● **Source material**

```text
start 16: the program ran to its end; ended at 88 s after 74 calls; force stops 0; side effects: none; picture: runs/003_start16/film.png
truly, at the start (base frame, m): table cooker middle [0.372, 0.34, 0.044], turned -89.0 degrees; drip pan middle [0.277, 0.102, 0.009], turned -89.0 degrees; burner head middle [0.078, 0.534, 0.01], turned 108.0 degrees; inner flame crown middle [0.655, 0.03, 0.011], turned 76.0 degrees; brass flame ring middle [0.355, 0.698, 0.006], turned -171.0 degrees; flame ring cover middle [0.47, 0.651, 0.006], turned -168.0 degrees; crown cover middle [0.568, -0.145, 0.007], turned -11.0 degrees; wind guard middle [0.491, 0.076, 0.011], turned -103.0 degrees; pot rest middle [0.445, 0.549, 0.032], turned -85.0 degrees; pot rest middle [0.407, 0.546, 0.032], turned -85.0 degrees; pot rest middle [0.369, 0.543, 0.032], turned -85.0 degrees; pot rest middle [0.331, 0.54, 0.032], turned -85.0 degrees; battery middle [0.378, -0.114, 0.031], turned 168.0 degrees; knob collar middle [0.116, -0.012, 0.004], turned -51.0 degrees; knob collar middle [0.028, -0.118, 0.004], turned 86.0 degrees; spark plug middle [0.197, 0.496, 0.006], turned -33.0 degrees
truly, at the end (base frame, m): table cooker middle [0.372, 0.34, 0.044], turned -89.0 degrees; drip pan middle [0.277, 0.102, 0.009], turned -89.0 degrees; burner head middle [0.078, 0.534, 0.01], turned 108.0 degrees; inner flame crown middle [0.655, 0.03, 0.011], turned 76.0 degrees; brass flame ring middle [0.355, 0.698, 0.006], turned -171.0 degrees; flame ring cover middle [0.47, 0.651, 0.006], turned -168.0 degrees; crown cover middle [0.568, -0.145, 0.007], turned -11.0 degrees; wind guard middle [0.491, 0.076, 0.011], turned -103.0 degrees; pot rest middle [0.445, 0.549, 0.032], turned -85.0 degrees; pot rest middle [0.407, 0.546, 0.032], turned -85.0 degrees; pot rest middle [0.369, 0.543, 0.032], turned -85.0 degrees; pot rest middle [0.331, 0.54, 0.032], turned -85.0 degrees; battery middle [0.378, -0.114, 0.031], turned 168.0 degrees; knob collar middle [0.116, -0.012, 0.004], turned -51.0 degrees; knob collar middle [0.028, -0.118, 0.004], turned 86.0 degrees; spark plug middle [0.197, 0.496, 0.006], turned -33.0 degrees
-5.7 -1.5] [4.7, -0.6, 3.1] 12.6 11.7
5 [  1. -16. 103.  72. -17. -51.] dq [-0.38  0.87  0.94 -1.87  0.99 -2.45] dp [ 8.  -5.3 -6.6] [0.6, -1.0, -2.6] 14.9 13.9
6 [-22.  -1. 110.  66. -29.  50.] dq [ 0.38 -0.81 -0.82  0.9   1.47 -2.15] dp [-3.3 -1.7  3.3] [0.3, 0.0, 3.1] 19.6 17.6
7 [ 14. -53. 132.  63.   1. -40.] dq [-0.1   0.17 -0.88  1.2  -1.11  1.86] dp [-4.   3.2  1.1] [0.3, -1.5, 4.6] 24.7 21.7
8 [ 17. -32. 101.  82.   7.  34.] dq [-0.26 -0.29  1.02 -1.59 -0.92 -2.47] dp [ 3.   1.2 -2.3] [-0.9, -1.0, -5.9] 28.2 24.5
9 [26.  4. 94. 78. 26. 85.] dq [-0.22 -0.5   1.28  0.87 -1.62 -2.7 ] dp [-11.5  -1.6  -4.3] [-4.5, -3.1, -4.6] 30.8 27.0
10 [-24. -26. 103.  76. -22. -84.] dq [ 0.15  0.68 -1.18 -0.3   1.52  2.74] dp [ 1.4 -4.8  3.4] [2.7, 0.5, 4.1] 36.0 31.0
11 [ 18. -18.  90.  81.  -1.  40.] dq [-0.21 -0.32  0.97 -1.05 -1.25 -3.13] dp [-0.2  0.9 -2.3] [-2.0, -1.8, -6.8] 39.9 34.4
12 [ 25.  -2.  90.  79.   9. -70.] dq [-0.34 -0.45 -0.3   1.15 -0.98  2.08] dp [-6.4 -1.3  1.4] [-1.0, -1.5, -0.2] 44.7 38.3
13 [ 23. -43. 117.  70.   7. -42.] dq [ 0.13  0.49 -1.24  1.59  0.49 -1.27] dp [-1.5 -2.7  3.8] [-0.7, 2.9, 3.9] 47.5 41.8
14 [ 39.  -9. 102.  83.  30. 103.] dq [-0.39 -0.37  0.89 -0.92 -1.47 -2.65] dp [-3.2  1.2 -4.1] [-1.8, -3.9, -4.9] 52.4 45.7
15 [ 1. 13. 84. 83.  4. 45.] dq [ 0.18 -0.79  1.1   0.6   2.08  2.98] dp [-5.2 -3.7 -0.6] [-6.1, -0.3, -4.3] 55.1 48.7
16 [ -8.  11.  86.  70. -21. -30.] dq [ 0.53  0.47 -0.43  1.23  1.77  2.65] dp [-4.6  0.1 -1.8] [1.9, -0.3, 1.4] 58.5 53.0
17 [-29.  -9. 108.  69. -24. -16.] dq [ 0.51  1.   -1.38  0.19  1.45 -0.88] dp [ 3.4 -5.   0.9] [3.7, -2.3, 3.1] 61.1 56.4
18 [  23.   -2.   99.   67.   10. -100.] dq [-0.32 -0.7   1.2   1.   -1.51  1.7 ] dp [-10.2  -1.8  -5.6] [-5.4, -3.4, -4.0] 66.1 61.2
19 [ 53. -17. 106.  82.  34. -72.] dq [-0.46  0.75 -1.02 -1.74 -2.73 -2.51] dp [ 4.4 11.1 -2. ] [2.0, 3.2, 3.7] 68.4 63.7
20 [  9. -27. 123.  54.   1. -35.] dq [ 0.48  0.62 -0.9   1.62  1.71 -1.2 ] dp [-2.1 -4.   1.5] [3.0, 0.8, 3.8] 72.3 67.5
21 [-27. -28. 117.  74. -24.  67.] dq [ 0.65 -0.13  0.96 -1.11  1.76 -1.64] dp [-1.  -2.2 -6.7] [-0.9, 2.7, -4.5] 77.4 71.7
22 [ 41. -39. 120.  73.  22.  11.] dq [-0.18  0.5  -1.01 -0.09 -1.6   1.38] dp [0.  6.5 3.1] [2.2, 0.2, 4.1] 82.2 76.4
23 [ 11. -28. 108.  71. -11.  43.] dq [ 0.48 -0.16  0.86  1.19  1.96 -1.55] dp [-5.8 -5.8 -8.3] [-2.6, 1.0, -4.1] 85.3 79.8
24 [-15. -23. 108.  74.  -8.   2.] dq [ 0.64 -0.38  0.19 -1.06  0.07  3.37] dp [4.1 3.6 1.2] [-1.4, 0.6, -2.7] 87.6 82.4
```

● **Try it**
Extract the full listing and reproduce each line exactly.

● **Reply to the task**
```text
start 16: the program ran to its end; ended at 88 s after 74 calls; force stops 0; side effects: none; picture: runs/003_start16/film.png
truly, at the start (base frame, m): table cooker middle [0.372, 0.34, 0.044], turned -89.0 degrees; drip pan middle [0.277, 0.102, 0.009], turned -89.0 degrees; burner head middle [0.078, 0.534, 0.01], turned 108.0 degrees; inner flame crown middle [0.655, 0.03, 0.011], turned 76.0 degrees; brass flame ring middle [0.355, 0.698, 0.006], turned -171.0 degrees; flame ring cover middle [0.47, 0.651, 0.006], turned -168.0 degrees; crown cover middle [0.568, -0.145, 0.007], turned -11.0 degrees; wind guard middle [0.491, 0.076, 0.011], turned -103.0 degrees; pot rest middle [0.445, 0.549, 0.032], turned -85.0 degrees; pot rest middle [0.407, 0.546, 0.032], turned -85.0 degrees; pot rest middle [0.369, 0.543, 0.032], turned -85.0 degrees; pot rest middle [0.331, 0.54, 0.032], turned -85.0 degrees; battery middle [0.378, -0.114, 0.031], turned 168.0 degrees; knob collar middle [0.116, -0.012, 0.004], turned -51.0 degrees; knob collar middle [0.028, -0.118, 0.004], turned 86.0 degrees; spark plug middle [0.197, 0.496, 0.006], turned -33.0 degrees
truly, at the end (base frame, m): table cooker middle [0.372, 0.34, 0.044], turned -89.0 degrees; drip pan middle [0.277, 0.102, 0.009], turned -89.0 degrees; burner head middle [0.078, 0.534, 0.01], turned 108.0 degrees; inner flame crown middle [0.655, 0.03, 0.011], turned 76.0 degrees; brass flame ring middle [0.355, 0.698, 0.006], turned -171.0 degrees; flame ring cover middle [0.47, 0.651, 0.006], turned -168.0 degrees; crown cover middle [0.568, -0.145, 0.007], turned -11.0 degrees; wind guard middle [0.491, 0.076, 0.011], turned -103.0 degrees; pot rest middle [0.445, 0.549, 0.032], turned -85.0 degrees; pot rest middle [0.407, 0.546, 0.032], turned -85.0 degrees; pot rest middle [0.369, 0.543, 0.032], turned -85.0 degrees; pot rest middle [0.331, 0.54, 0.032], turned -85.0 degrees; battery middle [0.378, -0.114, 0.031], turned 168.0 degrees; knob collar middle [0.116, -0.012, 0.004], turned -51.0 degrees; knob collar middle [0.028, -0.118, 0.004], turned 86.0 degrees; spark plug middle [0.197, 0.496, 0.006], turned -33.0 degrees
-5.7 -1.5] [4.7, -0.6, 3.1] 12.6 11.7
5 [  1. -16. 103.  72. -17. -51.] dq [-0.38  0.87  0.94 -1.87  0.99 -2.45] dp [ 8.  -5.3 -6.6] [0.6, -1.0, -2.6] 14.9 13.9
6 [-22.  -1. 110.  66. -29.  50.] dq [ 0.38 -0.81 -0.82  0.9   1.47 -2.15] dp [-3.3 -1.7  3.3] [0.3, 0.0, 3.1] 19.6 17.6
7 [ 14. -53. 132.  63.   1. -40.] dq [-0.1   0.17 -0.88  1.2  -1.11  1.86] dp [-4.   3.2  1.1] [0.3, -1.5, 4.6] 24.7 21.7
8 [ 17. -32. 101.  82.   7.  34.] dq [-0.26 -0.29  1.02 -1.59 -0.92 -2.47] dp [ 3.   1.2 -2.3] [-0.9, -1.0, -5.9] 28.2 24.5
9 [26.  4. 94. 78. 26. 85.] dq [-0.22 -0.5   1.28  0.87 -1.62 -2.7 ] dp [-11.5  -1.6  -4.3] [-4.5, -3.1, -4.6] 30.8 27.0
10 [-24. -26. 103.  76. -22. -84.] dq [ 0.15  0.68 -1.18 -0.3   1.52  2.74] dp [ 1.4 -4.8  3.4] [2.7, 0.5, 4.1] 36.0 31.0
11 [ 18. -18.  90.  81.  -1.  40.] dq [-0.21 -0.32  0.97 -1.05 -1.25 -3.13] dp [-0.2  0.9 -2.3] [-2.0, -1.8, -6.8] 39.9 34.4
12 [ 25.  -2.  90.  79.   9. -70.] dq [-0.34 -0.45 -0.3   1.15 -0.98  2.08] dp [-6.4 -1.3  1.4] [-1.0, -1.5, -0.2] 44.7 38.3
13 [ 23. -43. 117.  70.   7. -42.] dq [ 0.13  0.49 -1.24  1.59  0.49 -1.27] dp [-1.5 -2.7  3.8] [-0.7, 2.9, 3.9] 47.5 41.8
14 [ 39.  -9. 102.  83.  30. 103.] dq [-0.39 -0.37  0.89 -0.92 -1.47 -2.65] dp [-3.2  1.2 -4.1] [-1.8, -3.9, -4.9] 52.4 45.7
15 [ 1. 13. 84. 83.  4. 45.] dq [ 0.18 -0.79  1.1   0.6   2.08  2.98] dp [-5.2 -3.7 -0.6] [-6.1, -0.3, -4.3] 55.1 48.7
16 [ -8.  11.  86.  70. -21. -30.] dq [ 0.53  0.47 -0.43  1.23  1.77  2.65] dp [-4.6  0.1 -1.8] [1.9, -0.3, 1.4] 58.5 53.0
17 [-29.  -9. 108.  69. -24. -16.] dq [ 0.51  1.   -1.38  0.19  1.45 -0.88] dp [ 3.4 -5.   0.9] [3.7, -2.3, 3.1] 61.1 56.4
18 [  23.   -2.   99.   67.   10. -100.] dq [-0.32 -0.7   1.2   1.   -1.51  1.7 ] dp [-10.2  -1.8  -5.6] [-5.4, -3.4, -4.0] 66.1 61.2
19 [ 53. -17. 106.  82.  34. -72.] dq [-0.46  0.75 -1.02 -1.74 -2.73 -2.51] dp [ 4.4 11.1 -2. ] [2.0, 3.2, 3.7] 68.4 63.7
20 [  9. -27. 123.  54.   1. -35.] dq [ 0.48  0.62 -0.9   1.62  1.71 -1.2 ] dp [-2.1 -4.   1.5] [3.0, 0.8, 3.8] 72.3 67.5
21 [-27. -28. 117.  74. -24.  67.] dq [ 0.65 -0.13  0.96 -1.11  1.76 -1.64] dp [-1.  -2.2 -6.7] [-0.9, 2.7, -4.5] 77.4 71.7
22 [ 41. -39. 120.  73.  22.  11.] dq [-0.18  0.5  -1.01 -0.09 -1.6   1.38] dp [0.  6.5 3.1] [2.2, 0.2, 4.1] 82.2 76.4
23 [ 11. -28. 108.  71. -11.  43.] dq [ 0.48 -0.16  0.86  1.19  1.96 -1.55] dp [-5.8 -5.8 -8.3] [-2.6, 1.0, -4.1] 85.3 79.8
24 [-15. -23. 108.  74.  -8.   2.] dq [ 0.64 -0.38  0.19 -1.06  0.07  3.37] dp [4.1 3.6 1.2] [-1.4, 0.6, -2.7] 87.6 82.4
```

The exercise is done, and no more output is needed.